The story of a Japanese-Australian marriage in the aftermath of the Second World War. Aya (Eri Ishida), a young Japanese woman, lives in Melbourne with her husband Frank (Nicholas Eadie), an Australian soldier she met in Japan who served with the Occupational forces at the end of the war. By the late 1950s, they have a son, Ken (Christopher Parker). Aya gets a job in a Japanese restaurant as a waitress. Frank, a successful draughtsman, is involved in an accident and unable to work. He becomes increasingly dependent on alcohol and resentful of Aya’s role as breadwinner and of her need to maintain her own culture. Ken’s godfather, Mac (Chris Haywood), a fellow serviceman who played a part in Aya and Frank’s courtship, sees the cracks in the marriage and tries to help where he can but the marriage continues to deteriorate.

Curator’s notes

Aya and Frank met because of the Second World War and it is a key reason why Aya struggles to feel part of her new country. As she says at one point in the film, she expects to be hated, given that Australians had recently been defending the country from Japanese attack. The racism she encounters is not extreme but it is omnipresent. The film particularly explores the pressure that cultural difference can exert on a marriage. A good deal of Aya’s unhappiness is due to Frank: his years in Japan were the best of his life, yet he refuses to contemplate returning with Aya and is hostile towards Japanese culture, in contrast to their friend Mac.

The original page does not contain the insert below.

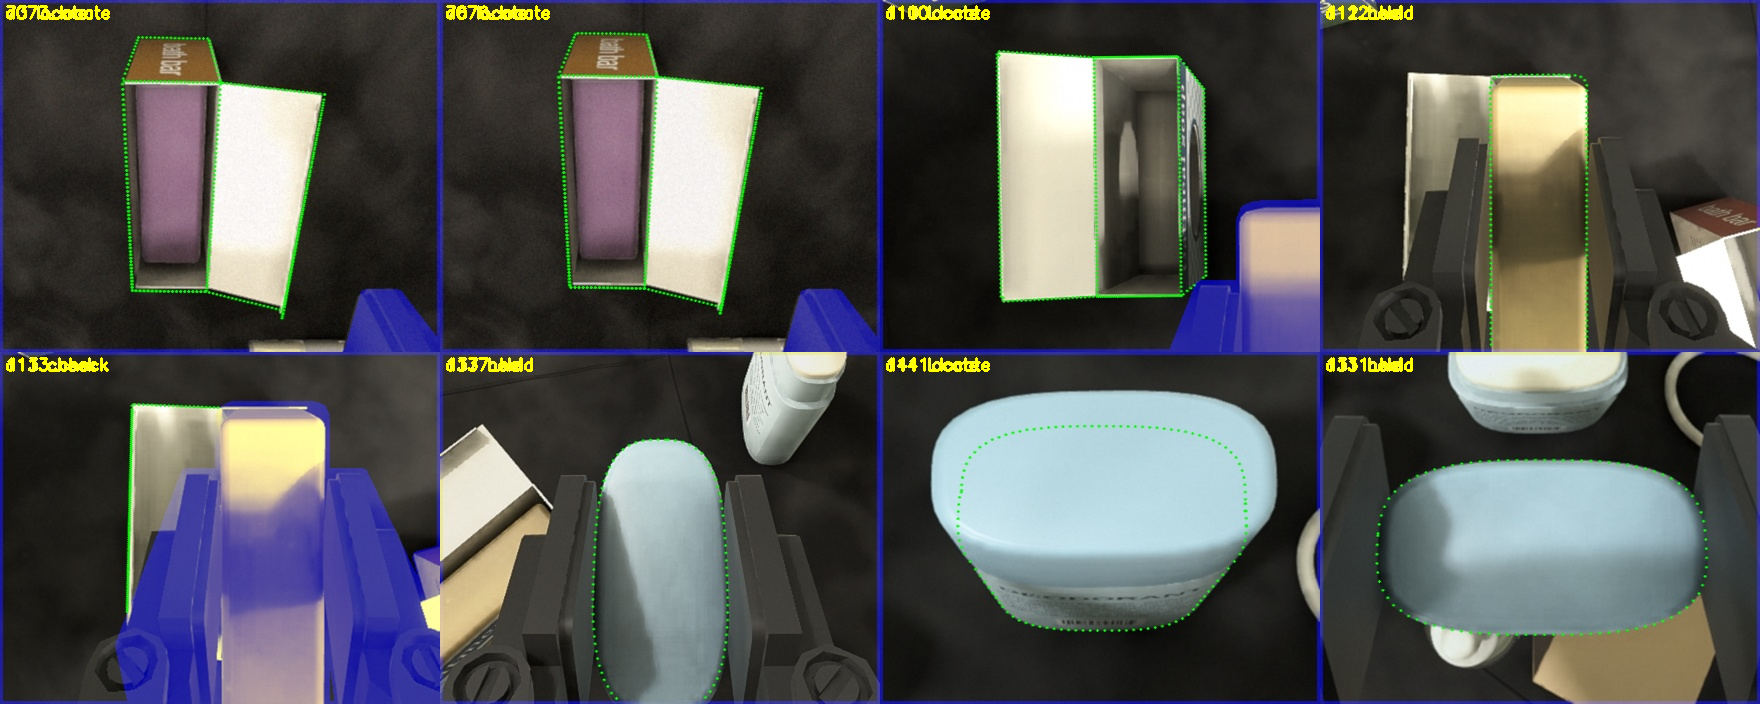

The film presents a realistic picture of Australian city life during the 1950s and ’60s, including the roles of a husband and wife. Aya holds the family together financially and emotionally but this makes Frank feel inadequate and angry.

Aya is unusual because, unlike most postwar immigrant stories set in Australia, the central character comes from Asia. Writer-director Solrun Hoaas lived in Japan for more than a decade and her knowledge contributes to the film’s authenticity. She chooses to allow many key dramatic moments to happen off screen. Another filmmaker may have chosen to exploit the drama of a wedding, Aya’s first day in Australia, her first meeting with her mother-in-law, her son’s birth, and so on. In contrast, Hoaas concentrates on the day-to-day life of her characters, giving the film an understated feel.

Aya was made at a time when affirmative action programs for women were in place and was financed by the AFC's Women’s Film Fund. The film screened at over 30 international festivals, and was distributed in limited release by Ronin Films. Aya was nominated for six AFI Awards, notably Best Actress, and was later released on video in Japan, in 1992.

Aya serves as a dramatic companion to Green Tea and Cherry Ripe (1989), Hoass’s earlier documentary about Japanese ‘war brides’ who married Australian servicemen after the Second World War. Hoass has since directed the documentaries, Pyongyang Diaries (1997) and Rushing to Sunshine: Seoul Diaries (2001), which examine life in the Democratic People’s Republic of Korea and Republic of South Korea, respectively. She died in December 2009 and the Solrun Hoass Documentary Award was initiated in 2011 in her honour.